Governor of Lualaba Province
- In office 26 March 2016 – 10 January 2023
- Succeeded by: Fifi Masuka Saini

Minister of the Interior, Security, Decentralization, and Customary Affairs
- In office April 2012 – December 2014
- President: Joseph Kabila
- Prime Minister: Augustin Matata Ponyo

Minister of Relations with Parliament
- In office February 2010 – March 2012
- President: Joseph Kabila
- Prime Minister: Adolphe Muzito

Personal details
- Born: 31 December 1954 (age 71) Élisabethville, Belgian Congo
- Children: 6
- Education: National Pedagogical Institute

= Richard Muyej =

Congolese politician (born 1954)

Richard Muyej Mangeze Mans (born 31 December 1954) is a Congolese politician who served as governor of Lualaba Province from 2016 to 2023. Born in Élisabethville (now Lubumbashi), he obtained his Bachelor's degree in history in 1979. He was elected as a member of the National Assembly in 2006, representing the riding of Lubumbashi. He was appointed by then-president Joseph Kabila as Minister of Relations with Parliament in 2010, before becoming Minister of the Interior, Security, Decentralization, and Customary Affairs in 2012. He was elected governor of Lualaba Province in 2016. He left for South Africa for medical treatment in January 2021, leaving his vice-governor Fifi Masuka Saini as acting governor. The provincial assembly of Lualaba impeached Muyej on 10 September 2021, and he announced his resignation as governor on 10 January 2023.

==Early life and career==
Richard Muyej Mangeze Mans was born on 31 December 1954 in Élisabethville (now Lubumbashi), Belgian Congo. He was educated in Catholic schools within Katuba commune and the Saint Jérôme Institute in Lubumbashi. In 1979, he obtained his Bachelor's degree in history at the National Pedagogical Institute in Kinshasa. He worked as a professor and a director of studies from 1980 to 1993. From 1994, he became general manager of Hotel Karavia in Lubumbashi, a director representing Sodimico, and chief executive officer of Kisenge Manganese. He then became a member of the board of directors of Gécamines, then OFIDA, until 2009.

==Political career==
Muyej was a member of the Union of Federalists and Independent Republicans (UFERI) provincial council in Katanga Province from 1990 to 1997. He was a founding member of the People's Party for Reconstruction and Democracy (PPRD) in 2002 and served as the party's provincial president in Katanga until 2007. He ran as a PPRD candidate for the riding of Lubumbashi in the 2006 general election and was elected to the National Assembly.

In January 2010, then-president Joseph Kabila appointed Muyej as Minister of Relations with Parliament. In April 2012, he was appointed Minister of the Interior, Security, Decentralization and Customary Affairs. He left the government at the reshuffle of the 7 December 2014.

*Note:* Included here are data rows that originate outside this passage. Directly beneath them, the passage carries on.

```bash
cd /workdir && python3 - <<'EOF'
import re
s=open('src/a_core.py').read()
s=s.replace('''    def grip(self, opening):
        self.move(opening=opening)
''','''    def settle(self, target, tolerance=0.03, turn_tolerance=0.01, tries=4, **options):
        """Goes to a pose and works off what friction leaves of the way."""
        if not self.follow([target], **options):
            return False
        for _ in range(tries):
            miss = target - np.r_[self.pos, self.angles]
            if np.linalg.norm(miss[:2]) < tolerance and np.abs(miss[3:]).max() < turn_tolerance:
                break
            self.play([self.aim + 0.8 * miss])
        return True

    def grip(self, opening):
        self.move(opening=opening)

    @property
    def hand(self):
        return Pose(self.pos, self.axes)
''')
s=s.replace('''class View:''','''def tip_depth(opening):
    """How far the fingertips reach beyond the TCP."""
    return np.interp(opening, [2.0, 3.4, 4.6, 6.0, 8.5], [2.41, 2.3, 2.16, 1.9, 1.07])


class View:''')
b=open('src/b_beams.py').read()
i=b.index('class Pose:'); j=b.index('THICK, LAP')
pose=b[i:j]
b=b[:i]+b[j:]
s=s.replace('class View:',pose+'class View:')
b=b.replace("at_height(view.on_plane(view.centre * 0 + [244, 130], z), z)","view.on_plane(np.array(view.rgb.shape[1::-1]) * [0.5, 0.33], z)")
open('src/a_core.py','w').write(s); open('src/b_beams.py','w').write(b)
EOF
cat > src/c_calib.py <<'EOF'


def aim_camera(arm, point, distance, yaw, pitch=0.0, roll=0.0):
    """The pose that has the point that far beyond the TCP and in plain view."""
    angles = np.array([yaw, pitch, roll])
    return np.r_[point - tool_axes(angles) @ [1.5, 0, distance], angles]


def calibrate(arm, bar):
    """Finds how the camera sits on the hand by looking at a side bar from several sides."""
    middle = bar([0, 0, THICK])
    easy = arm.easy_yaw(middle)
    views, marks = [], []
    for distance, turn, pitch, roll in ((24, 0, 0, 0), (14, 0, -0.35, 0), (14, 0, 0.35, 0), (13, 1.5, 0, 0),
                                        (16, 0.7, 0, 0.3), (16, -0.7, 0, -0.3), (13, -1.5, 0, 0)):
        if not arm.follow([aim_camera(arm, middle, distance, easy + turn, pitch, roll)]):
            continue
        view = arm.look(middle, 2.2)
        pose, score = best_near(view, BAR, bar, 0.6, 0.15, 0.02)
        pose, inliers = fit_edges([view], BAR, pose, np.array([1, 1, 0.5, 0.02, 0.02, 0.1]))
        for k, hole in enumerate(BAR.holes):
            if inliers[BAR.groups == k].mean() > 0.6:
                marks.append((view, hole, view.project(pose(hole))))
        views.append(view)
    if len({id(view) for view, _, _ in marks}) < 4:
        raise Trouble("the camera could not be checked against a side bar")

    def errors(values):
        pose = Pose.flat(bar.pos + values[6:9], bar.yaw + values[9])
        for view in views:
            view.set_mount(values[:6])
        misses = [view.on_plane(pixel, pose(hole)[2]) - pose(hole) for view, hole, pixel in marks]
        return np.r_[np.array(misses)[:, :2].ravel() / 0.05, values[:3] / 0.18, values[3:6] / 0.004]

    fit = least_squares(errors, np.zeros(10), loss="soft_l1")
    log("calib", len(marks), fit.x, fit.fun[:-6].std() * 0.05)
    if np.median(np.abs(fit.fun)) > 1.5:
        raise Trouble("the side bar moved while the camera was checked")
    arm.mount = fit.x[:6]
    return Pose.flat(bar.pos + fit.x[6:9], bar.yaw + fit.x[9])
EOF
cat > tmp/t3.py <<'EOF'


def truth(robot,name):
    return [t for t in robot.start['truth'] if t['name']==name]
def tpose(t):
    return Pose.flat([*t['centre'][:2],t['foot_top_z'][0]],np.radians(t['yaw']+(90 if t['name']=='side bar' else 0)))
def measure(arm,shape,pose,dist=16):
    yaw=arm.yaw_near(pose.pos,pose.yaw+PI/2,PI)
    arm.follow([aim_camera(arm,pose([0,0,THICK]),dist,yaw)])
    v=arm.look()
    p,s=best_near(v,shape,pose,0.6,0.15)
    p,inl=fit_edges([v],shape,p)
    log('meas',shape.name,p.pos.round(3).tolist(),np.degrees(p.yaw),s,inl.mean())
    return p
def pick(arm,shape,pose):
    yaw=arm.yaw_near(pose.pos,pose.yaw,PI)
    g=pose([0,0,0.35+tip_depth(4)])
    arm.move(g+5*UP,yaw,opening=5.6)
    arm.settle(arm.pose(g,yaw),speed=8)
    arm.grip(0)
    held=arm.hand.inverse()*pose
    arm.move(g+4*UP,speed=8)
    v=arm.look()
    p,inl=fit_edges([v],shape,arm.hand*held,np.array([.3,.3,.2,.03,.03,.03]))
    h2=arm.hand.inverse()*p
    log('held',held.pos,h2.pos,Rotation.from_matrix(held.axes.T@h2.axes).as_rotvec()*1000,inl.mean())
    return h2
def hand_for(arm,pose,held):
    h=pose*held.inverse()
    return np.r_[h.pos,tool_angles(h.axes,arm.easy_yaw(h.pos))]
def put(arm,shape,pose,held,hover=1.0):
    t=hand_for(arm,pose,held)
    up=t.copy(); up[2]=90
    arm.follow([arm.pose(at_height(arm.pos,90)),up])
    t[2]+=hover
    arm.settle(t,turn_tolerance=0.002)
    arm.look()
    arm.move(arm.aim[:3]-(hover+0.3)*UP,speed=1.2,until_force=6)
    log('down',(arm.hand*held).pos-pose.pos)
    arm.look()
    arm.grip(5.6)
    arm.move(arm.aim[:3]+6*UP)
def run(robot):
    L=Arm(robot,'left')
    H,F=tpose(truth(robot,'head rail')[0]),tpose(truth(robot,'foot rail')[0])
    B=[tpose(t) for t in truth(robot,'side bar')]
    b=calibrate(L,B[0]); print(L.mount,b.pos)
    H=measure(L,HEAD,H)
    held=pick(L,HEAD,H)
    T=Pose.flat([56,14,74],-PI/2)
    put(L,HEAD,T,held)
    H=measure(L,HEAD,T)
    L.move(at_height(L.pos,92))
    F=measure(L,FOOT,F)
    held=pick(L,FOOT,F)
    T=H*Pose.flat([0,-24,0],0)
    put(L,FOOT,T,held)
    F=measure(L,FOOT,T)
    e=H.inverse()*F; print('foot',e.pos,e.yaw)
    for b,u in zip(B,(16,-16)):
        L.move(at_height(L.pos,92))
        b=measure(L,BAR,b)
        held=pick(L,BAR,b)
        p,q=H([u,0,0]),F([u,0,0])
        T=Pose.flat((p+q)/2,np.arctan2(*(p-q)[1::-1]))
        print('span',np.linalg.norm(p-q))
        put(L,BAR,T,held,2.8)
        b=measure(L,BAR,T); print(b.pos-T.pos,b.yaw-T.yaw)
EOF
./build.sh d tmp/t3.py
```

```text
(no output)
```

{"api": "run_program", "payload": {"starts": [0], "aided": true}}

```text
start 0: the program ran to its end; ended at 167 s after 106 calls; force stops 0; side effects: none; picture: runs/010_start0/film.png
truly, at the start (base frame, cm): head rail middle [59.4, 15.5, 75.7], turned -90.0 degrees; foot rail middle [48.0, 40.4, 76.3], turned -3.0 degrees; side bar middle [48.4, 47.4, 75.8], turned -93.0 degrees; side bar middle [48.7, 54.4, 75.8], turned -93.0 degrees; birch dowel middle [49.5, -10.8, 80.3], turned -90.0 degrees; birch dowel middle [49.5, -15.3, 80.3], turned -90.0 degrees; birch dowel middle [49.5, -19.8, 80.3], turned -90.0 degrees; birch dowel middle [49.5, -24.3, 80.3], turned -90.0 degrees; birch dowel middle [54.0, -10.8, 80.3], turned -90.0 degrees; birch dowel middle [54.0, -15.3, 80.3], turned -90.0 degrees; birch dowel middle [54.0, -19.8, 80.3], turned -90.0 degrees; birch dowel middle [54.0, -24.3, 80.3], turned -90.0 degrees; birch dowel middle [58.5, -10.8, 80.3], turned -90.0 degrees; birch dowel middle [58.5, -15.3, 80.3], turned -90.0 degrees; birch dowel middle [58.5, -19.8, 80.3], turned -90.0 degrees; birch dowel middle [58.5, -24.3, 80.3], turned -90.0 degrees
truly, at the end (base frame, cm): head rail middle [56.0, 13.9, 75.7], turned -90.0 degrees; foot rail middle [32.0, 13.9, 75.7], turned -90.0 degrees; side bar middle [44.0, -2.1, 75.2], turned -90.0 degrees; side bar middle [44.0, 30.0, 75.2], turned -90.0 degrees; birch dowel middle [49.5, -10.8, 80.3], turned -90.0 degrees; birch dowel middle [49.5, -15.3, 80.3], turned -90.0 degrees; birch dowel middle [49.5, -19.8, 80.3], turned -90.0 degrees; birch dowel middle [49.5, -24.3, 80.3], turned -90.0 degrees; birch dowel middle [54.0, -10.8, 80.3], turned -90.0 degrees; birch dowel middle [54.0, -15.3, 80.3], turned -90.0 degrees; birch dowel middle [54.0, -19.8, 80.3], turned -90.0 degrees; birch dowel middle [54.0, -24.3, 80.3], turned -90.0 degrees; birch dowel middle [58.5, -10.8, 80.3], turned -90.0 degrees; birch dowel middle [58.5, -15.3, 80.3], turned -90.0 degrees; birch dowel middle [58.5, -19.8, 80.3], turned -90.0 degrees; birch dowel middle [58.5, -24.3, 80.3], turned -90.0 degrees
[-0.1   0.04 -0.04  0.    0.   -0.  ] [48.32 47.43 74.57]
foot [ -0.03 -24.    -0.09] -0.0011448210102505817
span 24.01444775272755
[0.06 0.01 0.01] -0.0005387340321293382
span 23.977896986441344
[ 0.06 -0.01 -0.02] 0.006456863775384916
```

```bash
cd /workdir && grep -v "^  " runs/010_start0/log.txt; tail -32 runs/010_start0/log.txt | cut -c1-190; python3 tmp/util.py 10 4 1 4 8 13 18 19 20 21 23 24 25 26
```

Muyej was elected governor of Lualaba Province with Fifi Masuka Saini as vice-governor in the 2016 gubernatorial elections. He left for South Africa to seek medical care on 10 January 2021, leaving Masuka as acting governor. 11 out of 17 members of the Lualaba provincial assembly voted to impeach Muyej on 10 September 2021 after he was accused of embezzling US$366 million in funds meant for an agricultural project. On 10 January 2023, Muyej announced his resignation as governor.

==Personal life==
He is married. He has six children: two daughters and four sons.